In the coming decade, automotive players may have to embrace new technologies and trends which are driven by changing consumer demands and government regulations on safety and environmental concerns. The Indian market is price-sensitive which is driving critical changes in the industry that may require innovations in both products and processes. This transformation may not just need an active collaboration between all the existing players of the value chain, but may also require leveraging synergies of non-automotive industries.

A new KPMG whitepaper discusses technologies and trends in the automotive industry, its implications and the need for transformation of the traditional value chain. The key trends that are covered in the whitepaper are:


Changing Regulatory landscape: With rising number of road fatalities and high pollution levels in India, the government has been working on regulatory measures to tackle the situation. Stricter regulations would mean the Indian automotive industry would have to reshape itself while continuing to remain
competitive.
 
Lightweighting: Though usage of light weight materials in automobiles is gaining momentum globally - low R&D investments, high material costs, investment in new machinery and new manufacturing processes are a few challenges the industry faces in India. OEMs in India will have to provide technical and financial assistance to Tier 1 suppliers for the evolution and adoption of lightweighting.


Electrification of Powertrain: The penetration of electric vehicles depends on the acquisition and ownership costs as well as the quality and accessibility of the charging infrastructure. India currently lags behind in the EV industry compared to its economic rival China. For this to change continued government interventions are required to spur growth in this industry.

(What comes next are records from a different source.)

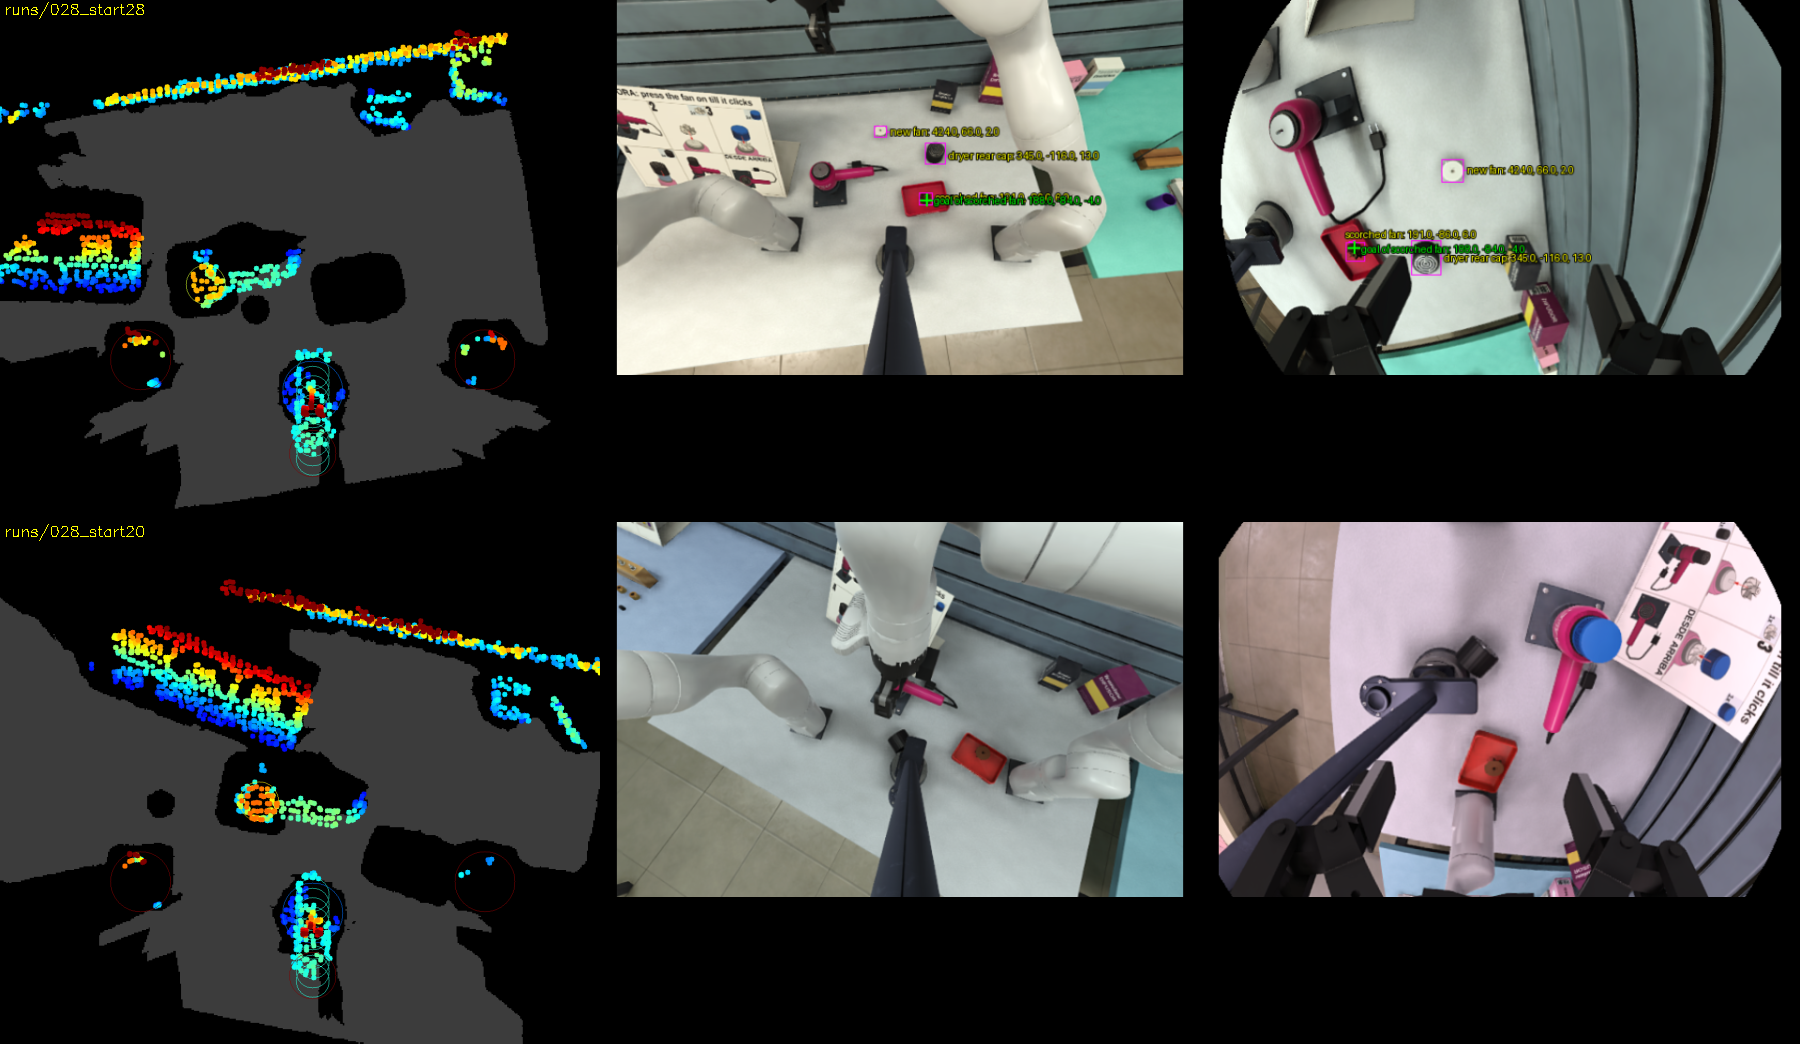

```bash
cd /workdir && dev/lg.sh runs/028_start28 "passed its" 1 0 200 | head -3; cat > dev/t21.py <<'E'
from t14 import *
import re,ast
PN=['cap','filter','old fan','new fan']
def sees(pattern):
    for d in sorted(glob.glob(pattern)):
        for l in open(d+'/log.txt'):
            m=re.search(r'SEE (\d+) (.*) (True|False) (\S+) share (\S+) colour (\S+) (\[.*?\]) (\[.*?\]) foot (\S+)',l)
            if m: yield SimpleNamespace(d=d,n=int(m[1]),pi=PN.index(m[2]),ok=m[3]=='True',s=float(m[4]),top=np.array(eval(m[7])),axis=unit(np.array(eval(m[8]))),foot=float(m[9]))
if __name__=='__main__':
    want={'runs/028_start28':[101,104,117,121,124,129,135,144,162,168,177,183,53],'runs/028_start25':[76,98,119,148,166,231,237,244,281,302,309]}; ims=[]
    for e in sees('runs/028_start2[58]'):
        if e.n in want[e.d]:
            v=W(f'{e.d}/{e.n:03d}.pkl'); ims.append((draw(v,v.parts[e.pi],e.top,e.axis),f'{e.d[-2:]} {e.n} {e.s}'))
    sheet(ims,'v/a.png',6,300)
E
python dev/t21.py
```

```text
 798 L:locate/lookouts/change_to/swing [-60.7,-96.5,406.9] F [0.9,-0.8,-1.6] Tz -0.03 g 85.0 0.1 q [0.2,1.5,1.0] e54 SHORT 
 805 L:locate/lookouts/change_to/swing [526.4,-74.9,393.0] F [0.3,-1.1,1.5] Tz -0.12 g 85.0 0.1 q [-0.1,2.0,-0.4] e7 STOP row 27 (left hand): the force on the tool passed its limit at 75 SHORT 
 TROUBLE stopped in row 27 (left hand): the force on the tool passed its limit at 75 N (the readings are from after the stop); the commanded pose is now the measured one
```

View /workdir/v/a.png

Connected Vehicles: According to estimates, by 2025, 90 per cent of new cars sold globally would have embedded telematics. India with the world’s second and third largest number of users of mobile phone and internet respectively, is positioned to capture a substantial share in the connected vehicles market. Besides traditional automotive players, connectivity also provides scope for non-automotive players to enter the supply chain and unlock the latent value.


Electronics:
There has been a significant growth in the use of automotive electronics in the recent years, but the percentage of automotive electronics in India is far below global standards. There is immense scope for automotive electronics in India where the world-renowned Indian IT industry can play a major role in this transformation.   

© 2016 KPMG, an Indian Registered Partnership and a member firm of the KPMG network of independent member firms affiliated with KPMG International Cooperative (“KPMG International”), a Swiss entity. All rights reserved.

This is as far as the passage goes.